While Stella believed in God, her daughter didn't. Their common ground crumbled beneath their different beliefs about God. Widowed and now single, Stella Heart juggled between managing her professional career and struggling to communicate with her teenage daughter, Sharon. Finding his heart unattached to her was his. Which is unfortunate, as these gapless section breaks could be so easily fixed by any entry-level sound engineer.A Christian Suspense series Finding her daughter after a disaster, before it was too late, was her greatest challenge. When you add this to the author's lack of narrative structure beyond the straightforward dates-and-places of other dry tomes, this strange production quirk oddly contributed to the book's overall encyclopedic feel.

uncommon grounds by mark pendergrast

I've never experienced this in any of several hundred non-fiction audiobooks, so it's a bit puzzling how the publisher allowed it to happen. Other than chapter breaks, there are no pauses between sections, which consistently created jarring transitions that required effort to figure out that we have left the previous section and started a new, virtually unrelated topic. Worse however - and this will sound like a quibble, but it was quite severe in its impact - is the audiobook's strange production when it comes to spacing between sections. I never quite grew accustomed to Boston's voice for this project, though his reading was clear and professional. I also found the recording to be lacking. The book's encyclopedic breadth was unfortunately matched with an encyclopedic writing style for much of the book.
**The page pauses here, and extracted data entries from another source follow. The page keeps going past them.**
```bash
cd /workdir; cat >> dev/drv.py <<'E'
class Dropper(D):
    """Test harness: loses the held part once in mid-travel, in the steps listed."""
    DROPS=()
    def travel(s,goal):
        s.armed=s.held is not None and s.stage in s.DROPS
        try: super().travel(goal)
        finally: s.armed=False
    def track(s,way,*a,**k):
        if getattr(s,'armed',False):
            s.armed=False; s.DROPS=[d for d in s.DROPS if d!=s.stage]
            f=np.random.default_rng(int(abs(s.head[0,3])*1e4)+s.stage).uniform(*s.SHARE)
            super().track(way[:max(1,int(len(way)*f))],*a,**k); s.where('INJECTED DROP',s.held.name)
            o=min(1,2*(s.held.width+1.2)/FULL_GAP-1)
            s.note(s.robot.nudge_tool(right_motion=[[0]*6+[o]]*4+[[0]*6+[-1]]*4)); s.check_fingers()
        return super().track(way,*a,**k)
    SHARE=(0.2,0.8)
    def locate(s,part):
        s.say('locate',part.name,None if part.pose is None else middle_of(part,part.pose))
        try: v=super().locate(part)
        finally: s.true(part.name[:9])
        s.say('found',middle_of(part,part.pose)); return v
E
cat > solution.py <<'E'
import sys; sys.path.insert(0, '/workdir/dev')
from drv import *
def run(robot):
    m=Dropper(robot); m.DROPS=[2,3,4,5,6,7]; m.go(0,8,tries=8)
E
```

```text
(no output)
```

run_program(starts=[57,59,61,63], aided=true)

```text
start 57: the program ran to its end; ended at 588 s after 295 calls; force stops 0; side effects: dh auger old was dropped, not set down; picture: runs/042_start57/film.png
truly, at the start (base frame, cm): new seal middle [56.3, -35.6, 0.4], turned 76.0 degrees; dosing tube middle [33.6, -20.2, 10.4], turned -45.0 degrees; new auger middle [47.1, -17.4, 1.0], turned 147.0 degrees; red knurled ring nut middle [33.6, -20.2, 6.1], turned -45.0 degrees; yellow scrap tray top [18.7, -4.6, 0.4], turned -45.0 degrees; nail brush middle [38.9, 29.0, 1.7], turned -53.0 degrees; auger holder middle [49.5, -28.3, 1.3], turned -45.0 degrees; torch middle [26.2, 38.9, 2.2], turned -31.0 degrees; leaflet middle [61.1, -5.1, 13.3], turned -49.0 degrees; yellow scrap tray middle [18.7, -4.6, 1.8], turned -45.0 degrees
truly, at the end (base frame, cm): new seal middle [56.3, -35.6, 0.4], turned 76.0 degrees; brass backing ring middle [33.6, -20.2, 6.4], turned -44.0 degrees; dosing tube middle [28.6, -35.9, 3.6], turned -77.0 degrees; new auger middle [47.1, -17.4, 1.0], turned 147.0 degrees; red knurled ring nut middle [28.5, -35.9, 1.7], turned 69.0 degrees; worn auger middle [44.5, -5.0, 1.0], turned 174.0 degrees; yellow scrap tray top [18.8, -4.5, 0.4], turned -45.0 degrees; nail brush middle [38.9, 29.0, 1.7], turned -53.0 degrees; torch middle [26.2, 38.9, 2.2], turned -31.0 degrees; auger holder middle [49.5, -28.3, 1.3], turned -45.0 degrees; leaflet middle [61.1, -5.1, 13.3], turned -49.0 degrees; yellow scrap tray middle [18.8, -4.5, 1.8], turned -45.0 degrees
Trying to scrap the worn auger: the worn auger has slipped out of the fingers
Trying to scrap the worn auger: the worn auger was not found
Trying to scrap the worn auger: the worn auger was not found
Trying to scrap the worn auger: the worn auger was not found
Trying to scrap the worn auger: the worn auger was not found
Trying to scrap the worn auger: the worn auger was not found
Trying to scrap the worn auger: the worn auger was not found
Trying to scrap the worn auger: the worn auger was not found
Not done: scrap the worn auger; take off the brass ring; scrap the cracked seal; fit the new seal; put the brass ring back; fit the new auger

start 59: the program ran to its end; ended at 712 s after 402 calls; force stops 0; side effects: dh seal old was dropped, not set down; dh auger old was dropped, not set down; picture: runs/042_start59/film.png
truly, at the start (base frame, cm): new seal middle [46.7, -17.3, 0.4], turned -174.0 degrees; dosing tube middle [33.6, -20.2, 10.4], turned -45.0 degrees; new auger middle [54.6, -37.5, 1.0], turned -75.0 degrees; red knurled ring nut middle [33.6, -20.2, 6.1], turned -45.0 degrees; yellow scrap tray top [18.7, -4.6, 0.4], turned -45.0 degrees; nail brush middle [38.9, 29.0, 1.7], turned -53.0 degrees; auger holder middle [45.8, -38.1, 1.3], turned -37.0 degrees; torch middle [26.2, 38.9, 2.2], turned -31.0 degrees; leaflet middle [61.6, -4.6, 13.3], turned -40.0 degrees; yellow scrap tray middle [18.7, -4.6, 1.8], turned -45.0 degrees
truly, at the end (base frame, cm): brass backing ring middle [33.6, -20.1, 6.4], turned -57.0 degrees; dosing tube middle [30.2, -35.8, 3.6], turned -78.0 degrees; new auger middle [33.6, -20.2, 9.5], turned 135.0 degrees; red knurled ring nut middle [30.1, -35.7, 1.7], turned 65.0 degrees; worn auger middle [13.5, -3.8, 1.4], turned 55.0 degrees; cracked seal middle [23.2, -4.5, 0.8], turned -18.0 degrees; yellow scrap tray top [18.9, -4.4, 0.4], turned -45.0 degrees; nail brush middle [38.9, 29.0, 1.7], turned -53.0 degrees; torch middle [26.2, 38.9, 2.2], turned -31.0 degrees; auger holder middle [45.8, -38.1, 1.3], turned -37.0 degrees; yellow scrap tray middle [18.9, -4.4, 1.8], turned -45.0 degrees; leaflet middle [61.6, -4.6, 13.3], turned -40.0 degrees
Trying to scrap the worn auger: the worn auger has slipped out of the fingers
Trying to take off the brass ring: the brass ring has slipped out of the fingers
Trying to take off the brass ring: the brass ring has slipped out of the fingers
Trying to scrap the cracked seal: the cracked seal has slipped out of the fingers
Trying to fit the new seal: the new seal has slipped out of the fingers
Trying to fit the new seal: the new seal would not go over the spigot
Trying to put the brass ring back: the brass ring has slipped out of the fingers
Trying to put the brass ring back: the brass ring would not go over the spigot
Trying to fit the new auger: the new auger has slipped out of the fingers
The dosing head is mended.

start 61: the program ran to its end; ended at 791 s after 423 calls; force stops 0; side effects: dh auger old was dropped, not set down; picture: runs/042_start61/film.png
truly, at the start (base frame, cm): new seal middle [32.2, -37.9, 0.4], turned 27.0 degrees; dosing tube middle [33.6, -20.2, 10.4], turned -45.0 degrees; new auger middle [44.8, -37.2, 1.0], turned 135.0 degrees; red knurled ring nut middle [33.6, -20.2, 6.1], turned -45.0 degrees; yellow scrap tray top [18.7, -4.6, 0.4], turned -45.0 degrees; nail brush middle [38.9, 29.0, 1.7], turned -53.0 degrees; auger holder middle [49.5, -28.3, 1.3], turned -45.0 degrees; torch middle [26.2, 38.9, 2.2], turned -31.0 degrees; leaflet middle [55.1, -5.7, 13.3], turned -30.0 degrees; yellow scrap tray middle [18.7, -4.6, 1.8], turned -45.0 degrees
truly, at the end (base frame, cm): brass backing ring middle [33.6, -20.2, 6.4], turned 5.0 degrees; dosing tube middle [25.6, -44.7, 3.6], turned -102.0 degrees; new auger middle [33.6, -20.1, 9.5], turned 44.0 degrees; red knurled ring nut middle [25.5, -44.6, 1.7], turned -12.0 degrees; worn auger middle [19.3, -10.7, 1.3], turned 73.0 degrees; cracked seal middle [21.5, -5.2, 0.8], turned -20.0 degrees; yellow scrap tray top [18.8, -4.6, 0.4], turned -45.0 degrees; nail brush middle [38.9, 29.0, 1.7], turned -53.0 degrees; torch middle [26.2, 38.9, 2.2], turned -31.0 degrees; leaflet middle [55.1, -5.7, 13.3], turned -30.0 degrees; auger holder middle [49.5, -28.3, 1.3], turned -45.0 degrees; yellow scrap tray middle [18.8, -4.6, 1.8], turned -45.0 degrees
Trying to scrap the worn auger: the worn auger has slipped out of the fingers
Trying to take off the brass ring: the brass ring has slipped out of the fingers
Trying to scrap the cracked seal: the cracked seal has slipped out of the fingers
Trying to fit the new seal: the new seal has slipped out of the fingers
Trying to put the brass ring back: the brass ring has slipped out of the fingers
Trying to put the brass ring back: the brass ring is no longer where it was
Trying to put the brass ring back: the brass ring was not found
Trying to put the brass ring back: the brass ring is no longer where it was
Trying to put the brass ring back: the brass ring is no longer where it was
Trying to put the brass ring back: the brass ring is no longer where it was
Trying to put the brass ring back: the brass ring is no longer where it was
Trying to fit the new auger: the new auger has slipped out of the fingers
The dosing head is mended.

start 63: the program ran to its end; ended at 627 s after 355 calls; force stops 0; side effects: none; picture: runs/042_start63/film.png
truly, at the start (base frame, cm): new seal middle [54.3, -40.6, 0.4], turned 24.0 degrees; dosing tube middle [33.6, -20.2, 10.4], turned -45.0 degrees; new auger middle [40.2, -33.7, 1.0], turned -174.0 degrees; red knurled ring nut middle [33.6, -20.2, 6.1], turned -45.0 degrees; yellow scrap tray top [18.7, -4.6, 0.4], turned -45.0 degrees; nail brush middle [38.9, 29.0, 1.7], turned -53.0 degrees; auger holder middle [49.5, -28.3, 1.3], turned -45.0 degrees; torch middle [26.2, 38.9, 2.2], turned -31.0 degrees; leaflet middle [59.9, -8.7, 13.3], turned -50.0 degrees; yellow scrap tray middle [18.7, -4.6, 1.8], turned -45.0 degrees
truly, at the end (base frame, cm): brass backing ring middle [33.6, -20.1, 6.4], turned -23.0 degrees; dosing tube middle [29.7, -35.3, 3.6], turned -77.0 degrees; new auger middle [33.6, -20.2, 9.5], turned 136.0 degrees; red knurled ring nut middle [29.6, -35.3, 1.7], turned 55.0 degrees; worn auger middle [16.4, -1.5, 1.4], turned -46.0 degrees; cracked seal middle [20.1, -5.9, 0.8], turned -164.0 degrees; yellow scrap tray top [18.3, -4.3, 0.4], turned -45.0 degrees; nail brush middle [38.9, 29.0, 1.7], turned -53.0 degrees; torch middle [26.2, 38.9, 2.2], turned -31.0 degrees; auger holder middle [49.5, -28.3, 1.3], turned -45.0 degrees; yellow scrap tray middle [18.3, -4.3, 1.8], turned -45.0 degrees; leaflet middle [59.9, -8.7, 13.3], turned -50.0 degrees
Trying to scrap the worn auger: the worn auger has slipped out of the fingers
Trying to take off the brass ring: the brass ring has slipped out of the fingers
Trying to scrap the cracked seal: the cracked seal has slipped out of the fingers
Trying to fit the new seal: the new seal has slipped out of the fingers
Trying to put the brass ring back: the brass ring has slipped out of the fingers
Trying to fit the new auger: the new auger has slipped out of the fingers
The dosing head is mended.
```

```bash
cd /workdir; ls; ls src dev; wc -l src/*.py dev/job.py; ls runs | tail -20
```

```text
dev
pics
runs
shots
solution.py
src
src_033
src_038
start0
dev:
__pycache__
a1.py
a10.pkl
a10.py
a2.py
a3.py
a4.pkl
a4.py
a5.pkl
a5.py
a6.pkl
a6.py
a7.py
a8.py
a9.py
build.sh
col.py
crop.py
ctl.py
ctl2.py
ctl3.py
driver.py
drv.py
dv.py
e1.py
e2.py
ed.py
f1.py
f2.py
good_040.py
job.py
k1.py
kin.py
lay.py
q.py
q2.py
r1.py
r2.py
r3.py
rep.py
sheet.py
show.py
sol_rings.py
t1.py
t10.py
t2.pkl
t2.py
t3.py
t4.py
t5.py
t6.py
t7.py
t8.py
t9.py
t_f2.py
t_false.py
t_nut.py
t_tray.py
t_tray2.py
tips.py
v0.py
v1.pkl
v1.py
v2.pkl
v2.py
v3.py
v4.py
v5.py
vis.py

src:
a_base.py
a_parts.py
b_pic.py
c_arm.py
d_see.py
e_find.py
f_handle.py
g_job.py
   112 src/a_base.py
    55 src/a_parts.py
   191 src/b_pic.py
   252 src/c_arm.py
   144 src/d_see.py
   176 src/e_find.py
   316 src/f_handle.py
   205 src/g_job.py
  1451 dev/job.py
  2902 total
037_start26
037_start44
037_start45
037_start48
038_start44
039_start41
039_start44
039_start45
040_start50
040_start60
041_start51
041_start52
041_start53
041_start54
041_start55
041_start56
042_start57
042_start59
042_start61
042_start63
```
uncommon grounds by mark pendergrast

It's true, I now know a lot more about coffee, but I feel as though it was an enormous missed opportunity. A history of coffee should have been an utterly fascinating read, but I found it a chore to finish, despite my gnawing curiosity, owing to the book's lack of narrative flourish, themes, patterns, throughlines, and the other analysis and synthesis that makes great history books great. Huge props to the author's fine research and ambitious thoroughness.